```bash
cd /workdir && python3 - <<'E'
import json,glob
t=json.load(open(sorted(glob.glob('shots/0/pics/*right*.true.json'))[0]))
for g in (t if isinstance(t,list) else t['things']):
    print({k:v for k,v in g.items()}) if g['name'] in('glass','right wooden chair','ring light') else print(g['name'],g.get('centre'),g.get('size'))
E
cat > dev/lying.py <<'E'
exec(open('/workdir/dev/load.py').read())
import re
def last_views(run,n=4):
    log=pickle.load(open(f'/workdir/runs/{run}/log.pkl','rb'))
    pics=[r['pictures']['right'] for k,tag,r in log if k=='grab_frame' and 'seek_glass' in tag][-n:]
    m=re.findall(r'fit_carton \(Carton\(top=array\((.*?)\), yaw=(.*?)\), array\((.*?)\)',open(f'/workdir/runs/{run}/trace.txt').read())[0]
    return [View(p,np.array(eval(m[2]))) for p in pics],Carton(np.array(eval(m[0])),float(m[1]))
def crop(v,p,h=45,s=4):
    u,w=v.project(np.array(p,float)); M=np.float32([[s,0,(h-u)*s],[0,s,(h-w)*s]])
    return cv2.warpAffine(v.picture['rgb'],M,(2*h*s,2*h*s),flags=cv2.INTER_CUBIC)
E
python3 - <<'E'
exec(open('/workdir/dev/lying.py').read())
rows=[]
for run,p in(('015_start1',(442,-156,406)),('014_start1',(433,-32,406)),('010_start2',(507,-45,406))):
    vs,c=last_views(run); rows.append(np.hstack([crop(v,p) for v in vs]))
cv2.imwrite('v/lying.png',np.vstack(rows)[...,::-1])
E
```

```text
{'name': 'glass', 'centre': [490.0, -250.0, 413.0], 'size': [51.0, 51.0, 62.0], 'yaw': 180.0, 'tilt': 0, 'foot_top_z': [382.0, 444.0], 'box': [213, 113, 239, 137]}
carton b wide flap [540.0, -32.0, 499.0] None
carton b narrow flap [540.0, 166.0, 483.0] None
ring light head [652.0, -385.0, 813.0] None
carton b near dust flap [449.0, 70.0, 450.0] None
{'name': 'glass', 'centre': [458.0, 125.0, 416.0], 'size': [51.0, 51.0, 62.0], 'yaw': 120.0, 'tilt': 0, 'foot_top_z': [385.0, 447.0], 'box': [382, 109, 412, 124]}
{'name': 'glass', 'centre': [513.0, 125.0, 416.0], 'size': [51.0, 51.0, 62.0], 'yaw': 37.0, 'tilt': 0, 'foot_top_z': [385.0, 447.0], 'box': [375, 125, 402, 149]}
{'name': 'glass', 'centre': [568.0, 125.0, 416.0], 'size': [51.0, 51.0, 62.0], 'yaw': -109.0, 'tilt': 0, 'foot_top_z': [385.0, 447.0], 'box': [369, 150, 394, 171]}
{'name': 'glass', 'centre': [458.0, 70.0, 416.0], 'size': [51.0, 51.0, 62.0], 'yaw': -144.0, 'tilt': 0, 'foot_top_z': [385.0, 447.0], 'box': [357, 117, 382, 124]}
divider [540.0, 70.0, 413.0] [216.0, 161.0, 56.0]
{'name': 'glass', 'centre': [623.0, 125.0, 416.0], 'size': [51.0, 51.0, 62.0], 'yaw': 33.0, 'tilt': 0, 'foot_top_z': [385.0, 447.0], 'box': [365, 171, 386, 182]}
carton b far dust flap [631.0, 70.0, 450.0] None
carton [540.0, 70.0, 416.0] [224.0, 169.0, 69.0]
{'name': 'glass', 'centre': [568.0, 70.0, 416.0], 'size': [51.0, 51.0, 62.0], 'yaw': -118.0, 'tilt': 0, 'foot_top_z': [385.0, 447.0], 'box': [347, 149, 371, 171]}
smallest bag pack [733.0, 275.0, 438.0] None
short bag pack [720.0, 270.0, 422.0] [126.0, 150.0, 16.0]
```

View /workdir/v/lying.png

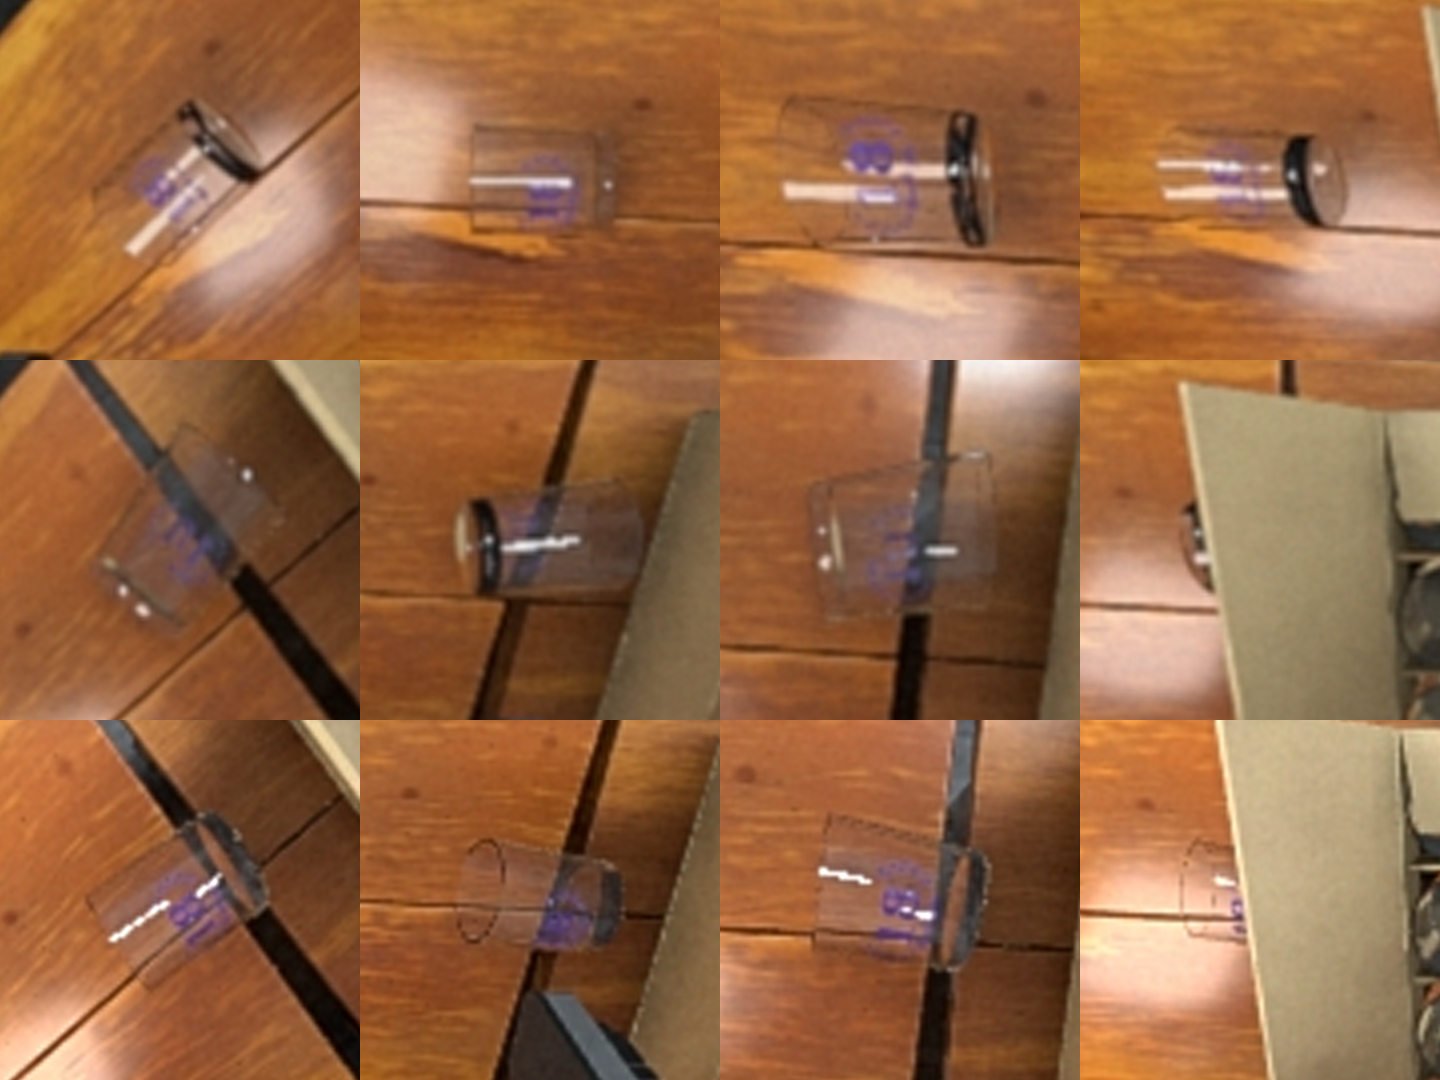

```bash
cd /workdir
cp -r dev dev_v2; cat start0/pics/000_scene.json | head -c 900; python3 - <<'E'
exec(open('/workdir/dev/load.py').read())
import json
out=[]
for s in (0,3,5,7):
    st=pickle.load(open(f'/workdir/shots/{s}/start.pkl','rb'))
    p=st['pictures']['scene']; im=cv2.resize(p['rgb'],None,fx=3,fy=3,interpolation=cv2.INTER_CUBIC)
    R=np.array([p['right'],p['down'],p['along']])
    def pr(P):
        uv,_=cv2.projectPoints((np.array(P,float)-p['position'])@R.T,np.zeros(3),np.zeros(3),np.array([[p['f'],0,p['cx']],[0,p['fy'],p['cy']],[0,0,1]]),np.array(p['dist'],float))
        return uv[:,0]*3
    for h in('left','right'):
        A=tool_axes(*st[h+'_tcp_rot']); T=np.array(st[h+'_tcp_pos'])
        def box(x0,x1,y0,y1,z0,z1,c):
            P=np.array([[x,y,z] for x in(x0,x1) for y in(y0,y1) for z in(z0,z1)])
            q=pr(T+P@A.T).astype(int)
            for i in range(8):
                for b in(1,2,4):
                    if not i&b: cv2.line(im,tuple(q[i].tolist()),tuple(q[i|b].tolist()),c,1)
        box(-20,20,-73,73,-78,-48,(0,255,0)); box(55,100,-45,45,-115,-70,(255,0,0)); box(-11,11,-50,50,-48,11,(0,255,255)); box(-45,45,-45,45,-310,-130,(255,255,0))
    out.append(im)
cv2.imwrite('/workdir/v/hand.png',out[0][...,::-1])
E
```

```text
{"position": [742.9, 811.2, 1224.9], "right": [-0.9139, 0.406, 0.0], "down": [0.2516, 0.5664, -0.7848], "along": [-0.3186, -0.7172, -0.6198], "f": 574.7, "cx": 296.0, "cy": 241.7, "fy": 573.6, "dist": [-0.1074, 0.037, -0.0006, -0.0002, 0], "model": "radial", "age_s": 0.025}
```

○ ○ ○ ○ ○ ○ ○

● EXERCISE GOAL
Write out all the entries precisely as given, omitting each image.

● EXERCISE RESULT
```bash
cd /workdir && python3 - <<'E'
import json,glob
t=json.load(open(sorted(glob.glob('shots/0/pics/*right*.true.json'))[0]))
for g in (t if isinstance(t,list) else t['things']):
    print({k:v for k,v in g.items()}) if g['name'] in('glass','right wooden chair','ring light') else print(g['name'],g.get('centre'),g.get('size'))
E
cat > dev/lying.py <<'E'
exec(open('/workdir/dev/load.py').read())
import re
def last_views(run,n=4):
    log=pickle.load(open(f'/workdir/runs/{run}/log.pkl','rb'))
    pics=[r['pictures']['right'] for k,tag,r in log if k=='grab_frame' and 'seek_glass' in tag][-n:]
    m=re.findall(r'fit_carton \(Carton\(top=array\((.*?)\), yaw=(.*?)\), array\((.*?)\)',open(f'/workdir/runs/{run}/trace.txt').read())[0]
    return [View(p,np.array(eval(m[2]))) for p in pics],Carton(np.array(eval(m[0])),float(m[1]))
def crop(v,p,h=45,s=4):
    u,w=v.project(np.array(p,float)); M=np.float32([[s,0,(h-u)*s],[0,s,(h-w)*s]])
    return cv2.warpAffine(v.picture['rgb'],M,(2*h*s,2*h*s),flags=cv2.INTER_CUBIC)
E
python3 - <<'E'
exec(open('/workdir/dev/lying.py').read())
rows=[]
for run,p in(('015_start1',(442,-156,406)),('014_start1',(433,-32,406)),('010_start2',(507,-45,406))):
    vs,c=last_views(run); rows.append(np.hstack([crop(v,p) for v in vs]))
cv2.imwrite('v/lying.png',np.vstack(rows)[...,::-1])
E
```

```text
{'name': 'glass', 'centre': [490.0, -250.0, 413.0], 'size': [51.0, 51.0, 62.0], 'yaw': 180.0, 'tilt': 0, 'foot_top_z': [382.0, 444.0], 'box': [213, 113, 239, 137]}
carton b wide flap [540.0, -32.0, 499.0] None
carton b narrow flap [540.0, 166.0, 483.0] None
ring light head [652.0, -385.0, 813.0] None
carton b near dust flap [449.0, 70.0, 450.0] None
{'name': 'glass', 'centre': [458.0, 125.0, 416.0], 'size': [51.0, 51.0, 62.0], 'yaw': 120.0, 'tilt': 0, 'foot_top_z': [385.0, 447.0], 'box': [382, 109, 412, 124]}
{'name': 'glass', 'centre': [513.0, 125.0, 416.0], 'size': [51.0, 51.0, 62.0], 'yaw': 37.0, 'tilt': 0, 'foot_top_z': [385.0, 447.0], 'box': [375, 125, 402, 149]}
{'name': 'glass', 'centre': [568.0, 125.0, 416.0], 'size': [51.0, 51.0, 62.0], 'yaw': -109.0, 'tilt': 0, 'foot_top_z': [385.0, 447.0], 'box': [369, 150, 394, 171]}
{'name': 'glass', 'centre': [458.0, 70.0, 416.0], 'size': [51.0, 51.0, 62.0], 'yaw': -144.0, 'tilt': 0, 'foot_top_z': [385.0, 447.0], 'box': [357, 117, 382, 124]}
divider [540.0, 70.0, 413.0] [216.0, 161.0, 56.0]
{'name': 'glass', 'centre': [623.0, 125.0, 416.0], 'size': [51.0, 51.0, 62.0], 'yaw': 33.0, 'tilt': 0, 'foot_top_z': [385.0, 447.0], 'box': [365, 171, 386, 182]}
carton b far dust flap [631.0, 70.0, 450.0] None
carton [540.0, 70.0, 416.0] [224.0, 169.0, 69.0]
{'name': 'glass', 'centre': [568.0, 70.0, 416.0], 'size': [51.0, 51.0, 62.0], 'yaw': -118.0, 'tilt': 0, 'foot_top_z': [385.0, 447.0], 'box': [347, 149, 371, 171]}
smallest bag pack [733.0, 275.0, 438.0] None
short bag pack [720.0, 270.0, 422.0] [126.0, 150.0, 16.0]
```

View /workdir/v/lying.png


```bash
cd /workdir
cp -r dev dev_v2; cat start0/pics/000_scene.json | head -c 900; python3 - <<'E'
exec(open('/workdir/dev/load.py').read())
import json
out=[]
for s in (0,3,5,7):
    st=pickle.load(open(f'/workdir/shots/{s}/start.pkl','rb'))
    p=st['pictures']['scene']; im=cv2.resize(p['rgb'],None,fx=3,fy=3,interpolation=cv2.INTER_CUBIC)
    R=np.array([p['right'],p['down'],p['along']])
    def pr(P):
        uv,_=cv2.projectPoints((np.array(P,float)-p['position'])@R.T,np.zeros(3),np.zeros(3),np.array([[p['f'],0,p['cx']],[0,p['fy'],p['cy']],[0,0,1]]),np.array(p['dist'],float))
        return uv[:,0]*3
    for h in('left','right'):
        A=tool_axes(*st[h+'_tcp_rot']); T=np.array(st[h+'_tcp_pos'])
        def box(x0,x1,y0,y1,z0,z1,c):
            P=np.array([[x,y,z] for x in(x0,x1) for y in(y0,y1) for z in(z0,z1)])
            q=pr(T+P@A.T).astype(int)
            for i in range(8):
                for b in(1,2,4):
                    if not i&b: cv2.line(im,tuple(q[i].tolist()),tuple(q[i|b].tolist()),c,1)
        box(-20,20,-73,73,-78,-48,(0,255,0)); box(55,100,-45,45,-115,-70,(255,0,0)); box(-11,11,-50,50,-48,11,(0,255,255)); box(-45,45,-45,45,-310,-130,(255,255,0))
    out.append(im)
cv2.imwrite('/workdir/v/hand.png',out[0][...,::-1])
E
```

```text
{"position": [742.9, 811.2, 1224.9], "right": [-0.9139, 0.406, 0.0], "down": [0.2516, 0.5664, -0.7848], "along": [-0.3186, -0.7172, -0.6198], "f": 574.7, "cx": 296.0, "cy": 241.7, "fy": 573.6, "dist": [-0.1074, 0.037, -0.0006, -0.0002, 0], "model": "radial", "age_s": 0.025}
```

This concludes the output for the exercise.